Nati per essere Maghi: uno storytelling per crescere

il viaggiatore
Il viaggiatore

La valigia del viaggiatore

Raccontare è un po’ come partire: occorre scegliere bene cosa portarsi appresso…

Forse nelle tasche più nascoste dei borsoni che ci portiamo sempre appresso vive intrappolato un ometto brontolante, che smania e sbuffa di continuo per partire verso luoghi che solo lui sa, e che comincia a sorridere non appena ci avviciniamo a un aeroporto o cominciamo ad avvertire sulla punta del naso, l’odore del mare…

All’approssimarsi della partenza, dalla valigia del viaggiatore, mentre questa giace ancora languidamente aperta sul tavolo, spuntano frammenti di decine di oggetti scelti meticolosamente da ch si accinge a intraprendere una nuova avventura.
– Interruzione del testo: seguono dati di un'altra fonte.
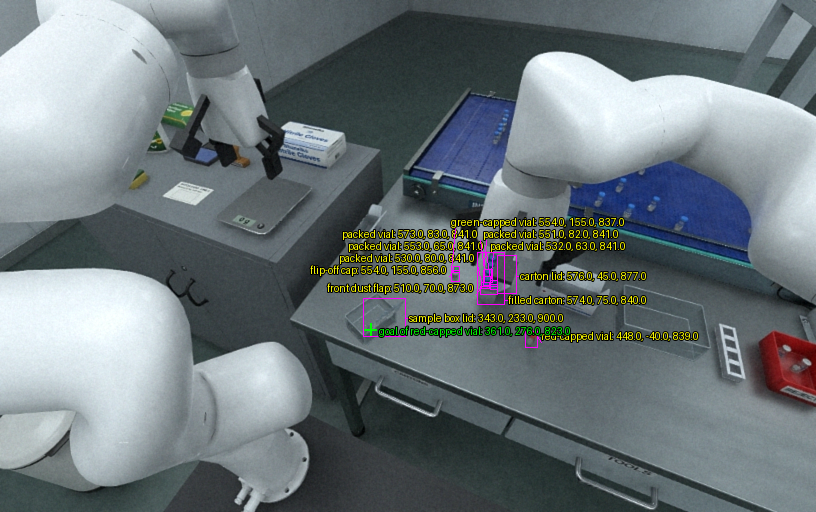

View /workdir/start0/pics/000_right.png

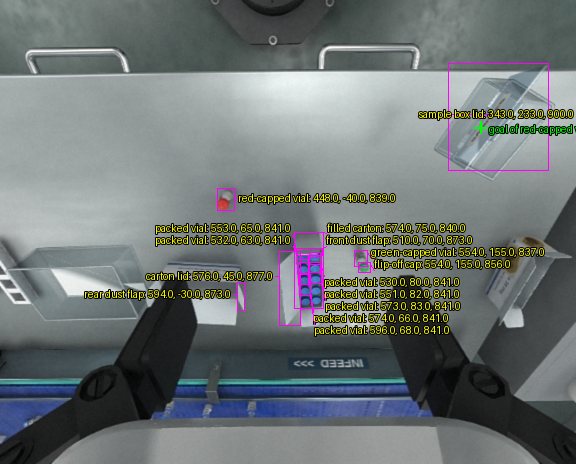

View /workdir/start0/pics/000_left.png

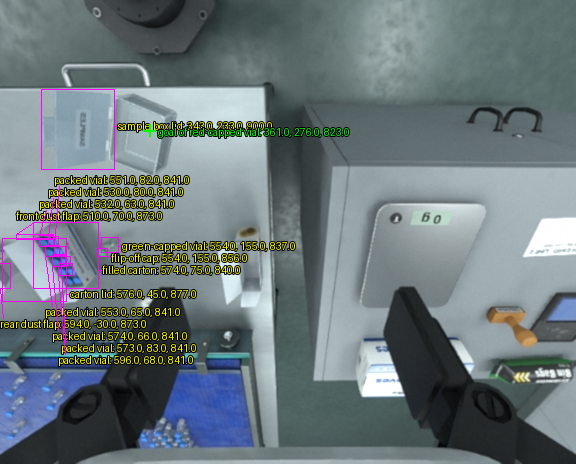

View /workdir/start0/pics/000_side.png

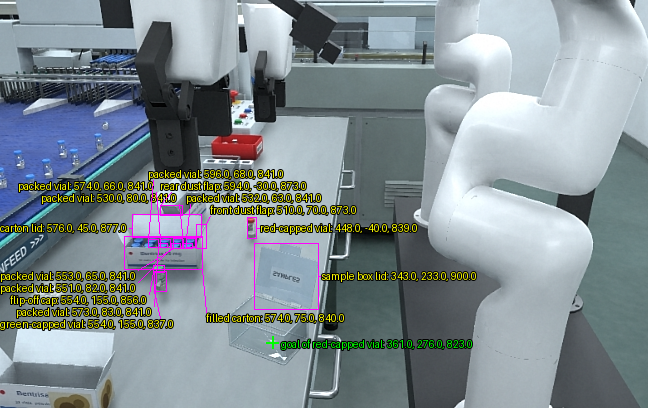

Molti degli oggetti sono di indubbia utilità pratica: una racchetta da ping pong, un aquilone, un cappello da cuoco, una trombetta di ottone. Alcuni sono stati scelti in virtù della regola del “non si sa mai”: un ventilatore, una sfera di cristallo, un fischietto, un cronotermostato usato. Altri invece son lì solo per abitudine o per una ragione affettiva: una bambola di pezza, un cacciavite a stella, la vecchia chiave del contatore del gas della casa al mare.

Tra tutte le cose però spiccano subito all’occhio quelle dei viaggi di ritorno, accumulati compulsivamente a causa dell’immancabile sonnolenza che seda il pensiero critico: un album di fogli scarabocchiati frettolosamente, un barattolino di colla profumata, un mazzo di matite smangiucchiate tenute precariamente insieme da un elastico smangiucchiato.